Delray Brooks

Brooks has had one of the more mysterious, uneven careers in basketball of anyone I’ve known. Aside from being an honor student and president of his junior and senior classes, he was the USA Today national high school player of the year – an honor that probably wasn’t deserved, and might have done more harm than good. The man who picked the team, Dave Krider, lived in northern Indiana and might have showed a geographical bias.

Brooks was co-Mr. Basketball with Troy Lewis in 1984, and was awarded a tryout for the U.S. Olympic team that Bob Knight coached in 1984. He had already signed to go to IU at that point, and Knight had declared him the best player he had ever recruited. He lasted just a season-and-a-half, though, before realizing he wasn’t a good fit for Knight’s system, and transferred to Providence to play for Rick Pitino.
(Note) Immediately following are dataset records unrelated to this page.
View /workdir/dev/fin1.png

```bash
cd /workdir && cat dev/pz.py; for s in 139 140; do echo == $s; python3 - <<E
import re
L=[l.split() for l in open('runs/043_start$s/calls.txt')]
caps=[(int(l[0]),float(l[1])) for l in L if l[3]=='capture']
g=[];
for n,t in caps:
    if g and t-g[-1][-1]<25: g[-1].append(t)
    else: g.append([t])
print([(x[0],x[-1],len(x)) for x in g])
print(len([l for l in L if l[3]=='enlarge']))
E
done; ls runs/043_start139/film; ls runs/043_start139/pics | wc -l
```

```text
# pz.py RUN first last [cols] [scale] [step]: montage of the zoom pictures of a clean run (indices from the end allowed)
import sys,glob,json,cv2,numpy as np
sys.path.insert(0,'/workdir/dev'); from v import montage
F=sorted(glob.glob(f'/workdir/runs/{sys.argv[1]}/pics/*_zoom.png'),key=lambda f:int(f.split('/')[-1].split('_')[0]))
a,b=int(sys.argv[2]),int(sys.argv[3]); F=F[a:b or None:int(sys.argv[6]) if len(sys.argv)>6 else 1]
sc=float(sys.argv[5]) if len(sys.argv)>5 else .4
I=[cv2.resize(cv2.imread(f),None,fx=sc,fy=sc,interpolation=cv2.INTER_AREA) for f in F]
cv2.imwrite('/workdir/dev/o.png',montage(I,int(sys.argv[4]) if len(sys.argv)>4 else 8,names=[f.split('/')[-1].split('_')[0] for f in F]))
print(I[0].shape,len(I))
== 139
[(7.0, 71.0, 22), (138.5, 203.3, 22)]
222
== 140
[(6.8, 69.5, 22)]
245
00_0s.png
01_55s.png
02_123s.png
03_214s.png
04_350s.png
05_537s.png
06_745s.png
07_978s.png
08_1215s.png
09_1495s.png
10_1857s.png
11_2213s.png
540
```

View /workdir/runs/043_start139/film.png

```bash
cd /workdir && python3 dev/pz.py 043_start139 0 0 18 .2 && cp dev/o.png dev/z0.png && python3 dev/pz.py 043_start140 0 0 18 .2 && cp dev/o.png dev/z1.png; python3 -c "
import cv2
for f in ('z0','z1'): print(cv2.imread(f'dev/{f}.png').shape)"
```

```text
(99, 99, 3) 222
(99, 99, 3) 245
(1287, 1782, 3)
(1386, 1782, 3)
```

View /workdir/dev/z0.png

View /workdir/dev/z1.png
Two years later, he was playing in the same Final Four as Indiana in New Orleans, but didn’t get to go up against his former teammates. Pitino got the most out of Brooks, but Brooks simply wasn’t athletic enough to play in the NBA. He bounced around the minors for awhile, and then joined Pitino’s coaching staff at Kentucky, where he helped recruit some of the players who were part of the national championship team in 1996.

But then it all went wrong. He took the head coaching position at Texas Pan-American, a nearly impossible challenge, and was fired after being accused of depositing a tournament appearance fee into his checking account. He lost his marriage, too, and returned to his home base in northern Indiana. He coached at various high schools, and is now a teacher in South Bend.

He appears to be doing well today, but nobody would have predicted his path back in high school, when he seemed the All-American boy destined for greatness.